Замолкаю. Не хотела всё это вспоминать в сотый раз, но оно само выбралось наружу.
— Из-за него же Даня столько времени не знал, кто его папа.
— Хороший дедушка, ничего не скажешь, — вставляет ироничный комментарий Камилла.
— Знаешь, ни дня не оплакивала его смерть, — признаюсь. — Ни дня. С облегчением только вздохнула. Представляешь? Вот в какого монстра он меня превратил. И после этого я должна отдавать Яна другой? Жалеть?
— Ну, Поль, Раевский твой далеко не вещь и не телёнок, чтобы забирать его, отдавать или уводить за собой.
Прямолинейность Камиллы немного царапает меня. Но я благодарна подруге за ее откровенность. Она отрезвляет меня.
— Знаю. Поэтому не порю горячку. В конце концов, ребенок у нас. Своей милой овечке он детей заделывать не спешит. А вот проекты один за другим закрывает на раз-два. Выводы напрашиваются сами собой. Не всё у них там так гладко, как Овечка пытается показать у себя на страничке, — покручиваю между пальцев карандаш и закидываю ногу на ногу.
— Не недооценивай врага, Поля, — предупреждает меня Камилла. — Это может с тобой сыграть злую шутку. Я как понимаю, они всё еще вместе, несмотря на правду, которую ты открыла?
— Прости, но в их спальню я заглянуть не могу, — усмехаюсь.
— В любом случае, будь осторожна. Ты имеешь дело не с глупой куклой. Раз она в истерику не впала и не ушла, значит, так просто не выведешь ее из игры.
Мне ничего не остается, кроме как согласиться с подругой. Просто не будет. Знаю. Но мне есть ради чего бороться.

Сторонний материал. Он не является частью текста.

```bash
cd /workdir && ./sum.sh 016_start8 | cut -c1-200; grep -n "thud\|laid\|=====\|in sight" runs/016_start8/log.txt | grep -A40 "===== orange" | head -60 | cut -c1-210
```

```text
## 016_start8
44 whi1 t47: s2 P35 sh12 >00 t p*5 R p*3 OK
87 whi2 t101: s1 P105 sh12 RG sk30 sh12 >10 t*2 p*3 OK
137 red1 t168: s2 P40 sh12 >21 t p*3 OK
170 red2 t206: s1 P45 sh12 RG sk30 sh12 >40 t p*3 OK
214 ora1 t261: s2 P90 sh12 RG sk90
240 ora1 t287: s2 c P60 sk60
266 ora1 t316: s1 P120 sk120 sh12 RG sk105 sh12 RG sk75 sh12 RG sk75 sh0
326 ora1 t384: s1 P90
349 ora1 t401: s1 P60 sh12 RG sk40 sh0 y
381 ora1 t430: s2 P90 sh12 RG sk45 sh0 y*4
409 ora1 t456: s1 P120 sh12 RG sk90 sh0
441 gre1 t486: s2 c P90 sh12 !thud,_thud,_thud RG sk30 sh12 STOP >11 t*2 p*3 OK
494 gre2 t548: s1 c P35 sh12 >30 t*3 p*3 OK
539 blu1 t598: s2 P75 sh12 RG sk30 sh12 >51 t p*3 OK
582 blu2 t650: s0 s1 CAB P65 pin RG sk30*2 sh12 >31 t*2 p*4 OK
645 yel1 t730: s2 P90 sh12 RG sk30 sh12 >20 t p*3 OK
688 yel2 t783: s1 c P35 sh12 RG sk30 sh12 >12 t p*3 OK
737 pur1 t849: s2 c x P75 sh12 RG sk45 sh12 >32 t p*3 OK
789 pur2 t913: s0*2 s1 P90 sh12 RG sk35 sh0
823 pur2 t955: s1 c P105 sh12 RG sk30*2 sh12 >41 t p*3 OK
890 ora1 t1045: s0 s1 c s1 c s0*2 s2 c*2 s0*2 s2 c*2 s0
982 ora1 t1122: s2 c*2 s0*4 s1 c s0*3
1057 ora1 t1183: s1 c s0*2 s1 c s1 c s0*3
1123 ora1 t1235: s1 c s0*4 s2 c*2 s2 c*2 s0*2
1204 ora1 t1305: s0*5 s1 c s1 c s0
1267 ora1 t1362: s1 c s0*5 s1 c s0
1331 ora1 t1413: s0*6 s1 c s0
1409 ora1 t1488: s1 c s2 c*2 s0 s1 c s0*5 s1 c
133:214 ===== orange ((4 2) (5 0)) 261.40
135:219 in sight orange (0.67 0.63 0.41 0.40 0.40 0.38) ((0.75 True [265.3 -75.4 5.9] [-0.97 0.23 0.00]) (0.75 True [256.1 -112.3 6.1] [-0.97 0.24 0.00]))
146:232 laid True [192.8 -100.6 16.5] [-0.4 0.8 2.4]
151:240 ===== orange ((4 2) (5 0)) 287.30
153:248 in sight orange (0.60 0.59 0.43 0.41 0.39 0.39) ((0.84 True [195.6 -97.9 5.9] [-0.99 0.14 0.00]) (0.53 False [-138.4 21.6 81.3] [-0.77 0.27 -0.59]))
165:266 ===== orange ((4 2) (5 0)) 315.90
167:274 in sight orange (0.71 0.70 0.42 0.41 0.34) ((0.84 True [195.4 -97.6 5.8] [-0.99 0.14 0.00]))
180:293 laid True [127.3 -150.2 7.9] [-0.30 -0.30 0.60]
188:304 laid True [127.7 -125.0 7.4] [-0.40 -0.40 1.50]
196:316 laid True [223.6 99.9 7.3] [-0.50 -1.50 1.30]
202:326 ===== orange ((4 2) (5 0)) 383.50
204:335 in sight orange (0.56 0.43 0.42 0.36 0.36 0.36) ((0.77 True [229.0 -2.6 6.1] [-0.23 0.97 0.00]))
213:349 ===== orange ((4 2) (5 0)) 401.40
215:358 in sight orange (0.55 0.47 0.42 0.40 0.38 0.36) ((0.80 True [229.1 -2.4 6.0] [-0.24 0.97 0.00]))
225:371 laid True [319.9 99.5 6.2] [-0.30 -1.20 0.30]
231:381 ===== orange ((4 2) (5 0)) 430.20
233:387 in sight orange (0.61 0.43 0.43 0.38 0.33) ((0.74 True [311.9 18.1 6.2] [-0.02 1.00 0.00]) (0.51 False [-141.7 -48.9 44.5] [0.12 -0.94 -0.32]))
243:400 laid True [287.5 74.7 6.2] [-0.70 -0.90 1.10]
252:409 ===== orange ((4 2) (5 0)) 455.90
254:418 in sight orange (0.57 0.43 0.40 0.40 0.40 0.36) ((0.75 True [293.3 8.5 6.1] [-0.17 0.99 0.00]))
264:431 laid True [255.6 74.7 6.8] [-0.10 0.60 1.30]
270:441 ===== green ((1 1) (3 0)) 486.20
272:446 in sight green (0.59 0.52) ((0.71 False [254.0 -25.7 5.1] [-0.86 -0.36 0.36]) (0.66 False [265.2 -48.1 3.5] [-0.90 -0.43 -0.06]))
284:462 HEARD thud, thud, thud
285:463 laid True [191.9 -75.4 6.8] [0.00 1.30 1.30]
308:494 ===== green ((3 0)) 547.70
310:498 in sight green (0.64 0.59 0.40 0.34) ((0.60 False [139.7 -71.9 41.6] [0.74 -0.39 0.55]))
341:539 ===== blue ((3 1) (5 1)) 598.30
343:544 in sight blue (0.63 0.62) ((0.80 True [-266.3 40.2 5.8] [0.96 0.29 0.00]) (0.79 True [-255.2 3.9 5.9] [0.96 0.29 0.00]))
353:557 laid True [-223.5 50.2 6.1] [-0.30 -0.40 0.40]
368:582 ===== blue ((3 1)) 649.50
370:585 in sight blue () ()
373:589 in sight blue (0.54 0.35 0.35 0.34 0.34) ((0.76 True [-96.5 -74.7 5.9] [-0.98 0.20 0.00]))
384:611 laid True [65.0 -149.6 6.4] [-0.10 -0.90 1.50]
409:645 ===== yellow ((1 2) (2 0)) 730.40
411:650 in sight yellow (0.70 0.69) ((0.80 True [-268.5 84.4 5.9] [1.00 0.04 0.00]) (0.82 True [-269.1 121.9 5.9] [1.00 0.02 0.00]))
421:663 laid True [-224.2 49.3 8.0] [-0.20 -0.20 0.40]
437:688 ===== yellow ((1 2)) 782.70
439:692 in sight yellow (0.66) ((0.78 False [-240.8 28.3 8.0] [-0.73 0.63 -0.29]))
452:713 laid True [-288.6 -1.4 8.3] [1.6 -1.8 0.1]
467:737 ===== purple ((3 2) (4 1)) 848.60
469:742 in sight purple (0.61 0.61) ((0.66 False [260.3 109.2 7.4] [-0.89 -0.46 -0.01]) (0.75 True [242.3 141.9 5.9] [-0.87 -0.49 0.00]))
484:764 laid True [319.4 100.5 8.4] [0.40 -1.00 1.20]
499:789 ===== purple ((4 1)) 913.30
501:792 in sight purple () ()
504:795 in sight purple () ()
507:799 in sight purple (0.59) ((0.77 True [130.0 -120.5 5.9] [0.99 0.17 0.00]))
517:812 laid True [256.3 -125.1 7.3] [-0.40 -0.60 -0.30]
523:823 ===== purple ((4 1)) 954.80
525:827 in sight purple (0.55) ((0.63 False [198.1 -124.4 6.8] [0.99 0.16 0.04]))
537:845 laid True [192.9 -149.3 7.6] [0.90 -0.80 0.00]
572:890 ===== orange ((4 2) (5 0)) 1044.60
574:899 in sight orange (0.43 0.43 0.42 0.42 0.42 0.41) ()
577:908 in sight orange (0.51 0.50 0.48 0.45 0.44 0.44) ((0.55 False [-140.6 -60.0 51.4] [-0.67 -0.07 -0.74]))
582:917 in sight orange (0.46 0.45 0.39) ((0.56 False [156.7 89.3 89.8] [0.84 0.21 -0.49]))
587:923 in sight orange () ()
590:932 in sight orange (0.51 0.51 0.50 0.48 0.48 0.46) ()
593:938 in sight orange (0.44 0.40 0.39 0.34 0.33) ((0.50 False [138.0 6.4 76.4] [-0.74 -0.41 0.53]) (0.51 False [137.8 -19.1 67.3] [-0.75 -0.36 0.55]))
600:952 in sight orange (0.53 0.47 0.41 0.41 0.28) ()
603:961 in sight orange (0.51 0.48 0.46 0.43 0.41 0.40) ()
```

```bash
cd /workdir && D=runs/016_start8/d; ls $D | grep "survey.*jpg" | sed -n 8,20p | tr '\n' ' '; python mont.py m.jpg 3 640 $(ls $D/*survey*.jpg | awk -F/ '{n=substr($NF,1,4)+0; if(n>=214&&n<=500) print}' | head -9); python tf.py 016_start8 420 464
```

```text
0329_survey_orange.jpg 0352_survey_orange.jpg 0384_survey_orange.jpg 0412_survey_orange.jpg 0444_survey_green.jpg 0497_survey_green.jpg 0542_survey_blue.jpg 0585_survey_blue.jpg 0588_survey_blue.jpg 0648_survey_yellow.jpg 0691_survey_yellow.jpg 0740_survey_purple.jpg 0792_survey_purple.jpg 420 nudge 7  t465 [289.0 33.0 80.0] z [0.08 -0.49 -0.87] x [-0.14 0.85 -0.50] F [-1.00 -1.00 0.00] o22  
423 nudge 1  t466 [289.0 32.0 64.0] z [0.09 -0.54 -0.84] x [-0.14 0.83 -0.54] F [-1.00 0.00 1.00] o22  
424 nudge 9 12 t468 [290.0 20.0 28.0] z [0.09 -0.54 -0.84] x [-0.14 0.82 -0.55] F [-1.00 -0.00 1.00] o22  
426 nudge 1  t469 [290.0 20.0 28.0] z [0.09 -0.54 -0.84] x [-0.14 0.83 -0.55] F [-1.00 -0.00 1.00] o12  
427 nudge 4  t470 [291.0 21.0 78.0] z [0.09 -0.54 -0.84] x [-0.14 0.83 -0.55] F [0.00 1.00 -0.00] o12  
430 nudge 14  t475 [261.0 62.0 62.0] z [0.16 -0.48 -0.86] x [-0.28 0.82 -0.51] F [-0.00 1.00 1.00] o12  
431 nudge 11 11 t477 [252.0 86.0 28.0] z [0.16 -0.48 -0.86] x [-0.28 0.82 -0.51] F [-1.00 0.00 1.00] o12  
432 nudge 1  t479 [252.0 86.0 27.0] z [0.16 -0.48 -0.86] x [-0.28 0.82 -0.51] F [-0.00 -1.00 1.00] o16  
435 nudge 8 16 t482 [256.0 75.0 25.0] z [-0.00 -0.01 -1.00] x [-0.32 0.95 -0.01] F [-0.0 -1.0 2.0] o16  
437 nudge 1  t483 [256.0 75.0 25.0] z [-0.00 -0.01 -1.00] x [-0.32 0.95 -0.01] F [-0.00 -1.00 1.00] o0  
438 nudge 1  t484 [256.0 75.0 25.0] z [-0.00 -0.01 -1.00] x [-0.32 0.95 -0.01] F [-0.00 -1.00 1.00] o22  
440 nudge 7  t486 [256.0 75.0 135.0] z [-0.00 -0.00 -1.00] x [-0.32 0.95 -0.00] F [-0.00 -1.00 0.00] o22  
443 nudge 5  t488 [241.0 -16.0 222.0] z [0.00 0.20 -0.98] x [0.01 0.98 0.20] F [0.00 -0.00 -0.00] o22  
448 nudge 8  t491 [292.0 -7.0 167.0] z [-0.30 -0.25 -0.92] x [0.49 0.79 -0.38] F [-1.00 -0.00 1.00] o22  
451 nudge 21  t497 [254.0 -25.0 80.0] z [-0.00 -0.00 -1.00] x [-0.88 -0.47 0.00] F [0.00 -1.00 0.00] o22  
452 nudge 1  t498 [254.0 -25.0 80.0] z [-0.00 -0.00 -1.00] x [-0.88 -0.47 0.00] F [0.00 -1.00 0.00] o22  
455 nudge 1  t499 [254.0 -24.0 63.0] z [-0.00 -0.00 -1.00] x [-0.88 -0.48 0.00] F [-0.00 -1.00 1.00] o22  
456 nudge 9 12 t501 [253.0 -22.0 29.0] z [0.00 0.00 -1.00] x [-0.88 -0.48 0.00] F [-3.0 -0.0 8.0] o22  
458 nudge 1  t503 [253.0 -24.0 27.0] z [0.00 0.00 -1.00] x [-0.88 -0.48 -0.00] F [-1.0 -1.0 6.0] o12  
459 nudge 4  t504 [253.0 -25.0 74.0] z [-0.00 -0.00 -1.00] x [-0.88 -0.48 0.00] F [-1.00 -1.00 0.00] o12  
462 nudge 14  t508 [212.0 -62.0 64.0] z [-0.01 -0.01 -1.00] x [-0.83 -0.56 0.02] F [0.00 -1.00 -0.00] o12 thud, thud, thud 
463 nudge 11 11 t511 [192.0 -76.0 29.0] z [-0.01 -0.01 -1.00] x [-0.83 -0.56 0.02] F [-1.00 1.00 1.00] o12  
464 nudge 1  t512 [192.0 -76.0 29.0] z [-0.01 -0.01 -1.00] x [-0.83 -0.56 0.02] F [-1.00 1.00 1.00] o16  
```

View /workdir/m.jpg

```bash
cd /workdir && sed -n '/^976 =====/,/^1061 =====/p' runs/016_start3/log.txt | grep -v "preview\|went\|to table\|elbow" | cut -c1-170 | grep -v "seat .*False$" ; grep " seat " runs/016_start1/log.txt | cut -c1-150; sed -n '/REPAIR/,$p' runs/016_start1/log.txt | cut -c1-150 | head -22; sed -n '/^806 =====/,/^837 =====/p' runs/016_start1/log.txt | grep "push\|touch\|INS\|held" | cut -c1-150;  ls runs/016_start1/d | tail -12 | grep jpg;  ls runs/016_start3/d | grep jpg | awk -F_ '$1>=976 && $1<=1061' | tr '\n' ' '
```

— Ну а как у тебя дела? — перевожу тему разговора.
В конце концов, я заглянула к Камилле не только ради того, чтобы излить душу. Подруга с недавних пор стала главным редактором одного очень популярного журнала.
Не поздравить ее я не могла. К тому же не без моей помощи теперь Камилла попала на вершину.
Управленец из меня плохой. А вот иметь в друзьях толкового управленца — это совсем другое.
— Уже обжилась, я погляжу, — возвращаю карандаш на место и снова обвожу взглядом просторный светлый кабинет.
— Нагрузка приличная. Но не жалуюсь. Всё нравится, — Камилла тепло мне улыбается.
— Я рада за тебя. Ты этого достойна.
— На днях у меня будет немного свободного времени. Можем отметить. Привози Даньку к нам. Мои будут рады.
— Хорошо. Обязательно.
— Сама не хочешь к нам в штат?
Я только прыскаю. В кабинет заходит секретарь, приносит по чашке кофе. Когда уходит, я отвечаю:
— Нет. Не хочу. Отец оставил крупное наследство. Время оно вернуть не может, залатать дыры — тоже. Но хотя бы обеспечить меня комфортной сытой жизнью еще способно.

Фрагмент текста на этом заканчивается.